Шел 1918 год. Сколько потом еще было всего, может, и забылась бы эта история под грудой других событий, цена которым была повыше собственной жизни. Да вот при наступлении на станицу Нагавскую на нашу сторону без боя перешла сотня казаков — жители этой станицы. Их привел старший урядник Кузнецов, мой старый знакомец по хутору Жутову. Он был одним из девяти отпущенных в тыл белым с письмами казаков и солдат. Когда Кузнецов пришел домой, белые снова мобилизовали его. Услышав, что на Нагавскую наступает моя дивизия, он уговорил молодых станичников перейти на нашу сторону. Себе в приданое казаки захватили два станковых пулемета…

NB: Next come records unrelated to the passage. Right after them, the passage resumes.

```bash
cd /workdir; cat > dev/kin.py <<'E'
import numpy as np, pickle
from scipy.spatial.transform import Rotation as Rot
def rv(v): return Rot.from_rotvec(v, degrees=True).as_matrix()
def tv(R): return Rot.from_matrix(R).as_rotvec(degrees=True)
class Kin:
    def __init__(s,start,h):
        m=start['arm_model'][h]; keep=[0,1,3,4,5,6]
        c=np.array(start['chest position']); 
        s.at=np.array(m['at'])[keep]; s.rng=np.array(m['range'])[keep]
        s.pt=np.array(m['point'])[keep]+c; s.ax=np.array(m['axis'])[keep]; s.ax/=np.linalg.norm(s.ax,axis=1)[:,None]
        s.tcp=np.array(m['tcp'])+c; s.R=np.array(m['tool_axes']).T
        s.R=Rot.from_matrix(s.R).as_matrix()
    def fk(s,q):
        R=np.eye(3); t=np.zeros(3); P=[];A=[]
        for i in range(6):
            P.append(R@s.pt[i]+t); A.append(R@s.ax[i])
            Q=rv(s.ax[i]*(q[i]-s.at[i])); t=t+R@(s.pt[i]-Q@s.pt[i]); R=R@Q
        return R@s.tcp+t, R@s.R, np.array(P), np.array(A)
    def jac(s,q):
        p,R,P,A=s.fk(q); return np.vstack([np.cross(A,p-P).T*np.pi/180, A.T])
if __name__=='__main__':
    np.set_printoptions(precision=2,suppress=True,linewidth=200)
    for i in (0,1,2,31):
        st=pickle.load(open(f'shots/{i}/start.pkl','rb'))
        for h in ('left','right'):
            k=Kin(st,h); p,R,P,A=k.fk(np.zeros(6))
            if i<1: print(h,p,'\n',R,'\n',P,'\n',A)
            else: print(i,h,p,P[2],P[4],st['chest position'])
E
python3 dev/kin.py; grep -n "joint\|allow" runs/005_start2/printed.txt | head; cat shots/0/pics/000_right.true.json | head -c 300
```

— Кузнецов к вам просится, — доложил мне Коля Кравченко.
— Пускай заходит, — пригласил я.
— Нет, он просит вас выйти во двор, — таинственно прищурился Коля.
Я вышел. Передо мной стоял улыбающийся Кузнецов, стоял уверенно и с достоинством. В поводу он держал гнедого темно-рыжего жеребца, крупного, мощного, с благородной головой и синими добрыми глазами.
— Семен Михайлович! Примите от меня в подарок Казбека. Он будет вам верным боевым товарищем. Очень надежный конь. Конечно, не такой заметный, как ваш, да зато никто брехать не станет, что брал вас в плен.
Я с благодарностью принял подарок: какой же кавалерист откажется от такой великолепной — я-то уж знаю! — лошади?
Боевая
Маршал Егоров
Удивительное дело — слухи. Они возникают неведомо где и несутся, бегут, заползают во все щели, обрастая подробностями, приобретая реальные очертания, и в конце концов общая убежденность, придавая им черты правдоподобия, заставляет уверовать в них как в истину.
В детстве моем донские станицы облетела ужасная весть: по степям огненный удав котится. Как котится? А так, колесом, от хутора к хутору, от станицы к станице. Во всех закутках шептались женщины, да и станичники от них не отставали. Шушукались, с опаской посматривая в степь. Все трепетали.
И вот однажды под утро вышел на крыльцо своей хаты по каким-то своим надобностям наш платовский казак Емченко и в предрассветной мгле увидел: из-за плетня заглядывает к нему в ограду огромная змеиная голова. Докатился! Емченко не растерялся, схватил двустволку и из обоих стволов шарахнул по змею. Голова долой! Подошел он посмотреть на поверженного врага — а это его сапог, который он вечером на кол надел для просушки. Станица неделю хохотала. Вместе с сапогом погибла и легенда об удаве.
Это в мирное время. А в тяжелое, военное — чего только не наслушаешься, чего только не придумают, чего только кому не придет в голову.
…Сменилось в армии командование. Время на редкость тяжелое: начало 1919 года. Оно тяжелое вообще — страна молодая, хозяйство разрушено, кое-кто саботирует попытки коммунистов навести порядок, гражданская война выматывает силы. И тяжелое оно, в частности, для нас — положение на фронте 10-й армии чрезвычайно сложное. Если в двух словах, то перешедший в наступление противник отбросил наши части на севере от Царицына и вышел к Волге. От общего фронта 10-й армии отрезан один из боевых участков и завершено полуокружение Царицына. И противник на этом не собирается успокаиваться. Он активно действует еще и против центрального участка обороны нашей армии.
А командование, как я уже сказал, сменилось. Вместо Климента Ефремовича Ворошилова назначен Александр Ильич Егоров.
Ворошилова бойцы любили. Он и с людьми поговорить умел, и беду их чувствовал, как свою, и происхождение его ни у кого не вызывало сомнения: бывший рабочий, революционер, коммунист, в тюрьме не раз сидел за наше народное дело. А тут вместо него кто-то новый. Да на фронте нелады. Ну, люди и нервничают.
Я Егорова еще и в глаза не видел, а уже столько про него наслушался — не знаю, чему верить. Не без того, что и враги здесь наши действовали, какие-то истинные события из жизни командарма толковали так, что это могло насторожить даже самого сознательного.